Michael did not know what time it was but the sun was shining. He was outside on a hill, a white building behind him with three domes on it, an old observatory he remembered. A large city of steel and concrete stretched out below him as far as the ocean. He was here on a date to a laser light show and he was holding a girl’s, no, a woman’s hand. Her head was resting on his back
Before he could turn around, he heard the sounds of sirens, hundreds of them, from the base of the hill. They were quickly moving away from the hill to somewhere important. Michael could see police, fire trucks, and ambulances racing down every street to somewhere in the distance.
“What do you think is going on?” she asked, leaning on his shoulder.
“I don’t know,” Michael answered. “Look’s serious, though.”
Did he ask Kim or Mariposa on a date? He was still alive so he knew it was not Alaina. Whoever it was, she smelled like the beach.
His thoughts were broken by the new deafening sound. A single loud siren howled over the entire city, something out of one of the old movies.
“What did you do?” she asked sadly.
“Nothing. They just started going off,” Michael replied. Why was she blaming him?
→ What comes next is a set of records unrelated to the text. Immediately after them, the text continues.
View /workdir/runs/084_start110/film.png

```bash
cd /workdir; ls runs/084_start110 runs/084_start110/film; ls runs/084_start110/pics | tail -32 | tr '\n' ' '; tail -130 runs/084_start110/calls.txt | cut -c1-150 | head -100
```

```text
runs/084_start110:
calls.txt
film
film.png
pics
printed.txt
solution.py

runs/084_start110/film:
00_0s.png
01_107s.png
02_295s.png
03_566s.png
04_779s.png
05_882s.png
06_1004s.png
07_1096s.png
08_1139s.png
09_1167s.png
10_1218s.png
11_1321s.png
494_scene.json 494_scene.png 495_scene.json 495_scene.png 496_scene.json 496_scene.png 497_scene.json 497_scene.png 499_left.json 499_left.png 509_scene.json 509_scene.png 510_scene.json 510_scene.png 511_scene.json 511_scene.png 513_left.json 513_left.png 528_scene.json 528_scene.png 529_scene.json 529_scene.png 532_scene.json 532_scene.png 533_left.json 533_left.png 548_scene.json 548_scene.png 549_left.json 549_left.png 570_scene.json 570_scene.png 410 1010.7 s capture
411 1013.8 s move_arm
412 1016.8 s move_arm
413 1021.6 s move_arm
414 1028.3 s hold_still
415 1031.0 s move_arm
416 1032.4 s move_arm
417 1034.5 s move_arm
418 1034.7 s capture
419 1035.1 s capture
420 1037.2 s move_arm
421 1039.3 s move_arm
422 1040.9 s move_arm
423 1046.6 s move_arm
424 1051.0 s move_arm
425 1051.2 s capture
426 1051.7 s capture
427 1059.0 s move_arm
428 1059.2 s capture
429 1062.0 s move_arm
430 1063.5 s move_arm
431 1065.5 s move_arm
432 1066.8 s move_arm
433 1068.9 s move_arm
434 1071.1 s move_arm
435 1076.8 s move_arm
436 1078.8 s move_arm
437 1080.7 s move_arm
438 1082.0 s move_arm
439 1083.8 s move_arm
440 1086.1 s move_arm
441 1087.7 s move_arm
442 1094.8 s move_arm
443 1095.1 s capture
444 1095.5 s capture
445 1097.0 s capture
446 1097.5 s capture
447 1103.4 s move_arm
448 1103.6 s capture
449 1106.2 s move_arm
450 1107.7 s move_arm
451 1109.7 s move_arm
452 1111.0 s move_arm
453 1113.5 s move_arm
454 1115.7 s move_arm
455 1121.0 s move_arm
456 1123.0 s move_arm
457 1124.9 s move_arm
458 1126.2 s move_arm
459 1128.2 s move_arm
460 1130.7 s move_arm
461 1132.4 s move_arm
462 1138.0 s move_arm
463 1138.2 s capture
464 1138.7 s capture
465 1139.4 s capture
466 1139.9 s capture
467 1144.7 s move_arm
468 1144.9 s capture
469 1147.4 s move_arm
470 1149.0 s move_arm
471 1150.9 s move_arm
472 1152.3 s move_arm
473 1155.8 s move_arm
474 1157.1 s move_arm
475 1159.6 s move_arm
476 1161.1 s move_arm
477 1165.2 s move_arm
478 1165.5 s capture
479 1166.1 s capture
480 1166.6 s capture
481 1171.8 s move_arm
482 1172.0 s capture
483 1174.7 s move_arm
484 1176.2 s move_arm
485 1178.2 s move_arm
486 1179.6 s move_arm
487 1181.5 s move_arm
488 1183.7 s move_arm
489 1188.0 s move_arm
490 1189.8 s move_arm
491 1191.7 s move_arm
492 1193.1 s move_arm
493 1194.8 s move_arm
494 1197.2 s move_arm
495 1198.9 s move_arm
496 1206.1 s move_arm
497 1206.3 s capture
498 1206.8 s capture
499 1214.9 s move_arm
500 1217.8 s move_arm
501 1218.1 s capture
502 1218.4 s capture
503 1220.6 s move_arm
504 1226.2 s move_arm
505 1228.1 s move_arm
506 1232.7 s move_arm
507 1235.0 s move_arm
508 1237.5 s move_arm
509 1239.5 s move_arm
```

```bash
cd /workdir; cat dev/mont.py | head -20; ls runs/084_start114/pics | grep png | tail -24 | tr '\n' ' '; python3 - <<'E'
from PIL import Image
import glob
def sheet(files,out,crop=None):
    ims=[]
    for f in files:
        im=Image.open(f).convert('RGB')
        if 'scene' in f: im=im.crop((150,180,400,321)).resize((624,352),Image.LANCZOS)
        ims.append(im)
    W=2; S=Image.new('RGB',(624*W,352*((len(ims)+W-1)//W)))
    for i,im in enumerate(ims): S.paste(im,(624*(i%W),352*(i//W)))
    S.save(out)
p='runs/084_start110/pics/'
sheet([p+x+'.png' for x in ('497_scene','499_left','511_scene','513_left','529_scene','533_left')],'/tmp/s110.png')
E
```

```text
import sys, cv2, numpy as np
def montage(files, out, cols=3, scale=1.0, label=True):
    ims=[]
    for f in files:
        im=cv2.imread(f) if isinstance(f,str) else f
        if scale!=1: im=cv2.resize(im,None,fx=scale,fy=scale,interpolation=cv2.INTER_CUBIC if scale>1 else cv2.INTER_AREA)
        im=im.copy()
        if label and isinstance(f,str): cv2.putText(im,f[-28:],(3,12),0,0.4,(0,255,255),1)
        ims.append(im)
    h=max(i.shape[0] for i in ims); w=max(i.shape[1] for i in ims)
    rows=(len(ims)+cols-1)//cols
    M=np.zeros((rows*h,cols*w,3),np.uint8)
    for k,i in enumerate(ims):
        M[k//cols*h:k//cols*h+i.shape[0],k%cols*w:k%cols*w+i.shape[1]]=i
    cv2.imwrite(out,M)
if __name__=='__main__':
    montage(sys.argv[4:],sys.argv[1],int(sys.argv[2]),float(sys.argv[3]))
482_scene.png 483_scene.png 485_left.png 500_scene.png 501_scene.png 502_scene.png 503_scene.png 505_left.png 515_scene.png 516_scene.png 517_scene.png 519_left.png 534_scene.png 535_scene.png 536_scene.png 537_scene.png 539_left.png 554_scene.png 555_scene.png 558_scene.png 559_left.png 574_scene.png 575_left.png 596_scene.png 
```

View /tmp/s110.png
Suddenly a bright flash appeared in the direction the emergency vehicles were headed. Michael covered his eyes with his arm, the light too intense to watch. Although he could not see anyone else, he could hear screaming coming from everywhere. Something horrible had just happened.
“Oh my God,” he gasped, bringing his arm down, noticing a mushroom cloud forming. “What was that?”
Michael turned to look at the woman but her face was like wax, now melted and deformed beyond recognition. Her hair was smoldering. She had stared directly at the blast.
“Why? Why?” she rasped as her skin peeled from her skull and blackened.
Michael tried to answer, to tell her he was not responsible, but the entire hill disintegrated from the intense heat and pressure of the blast wave.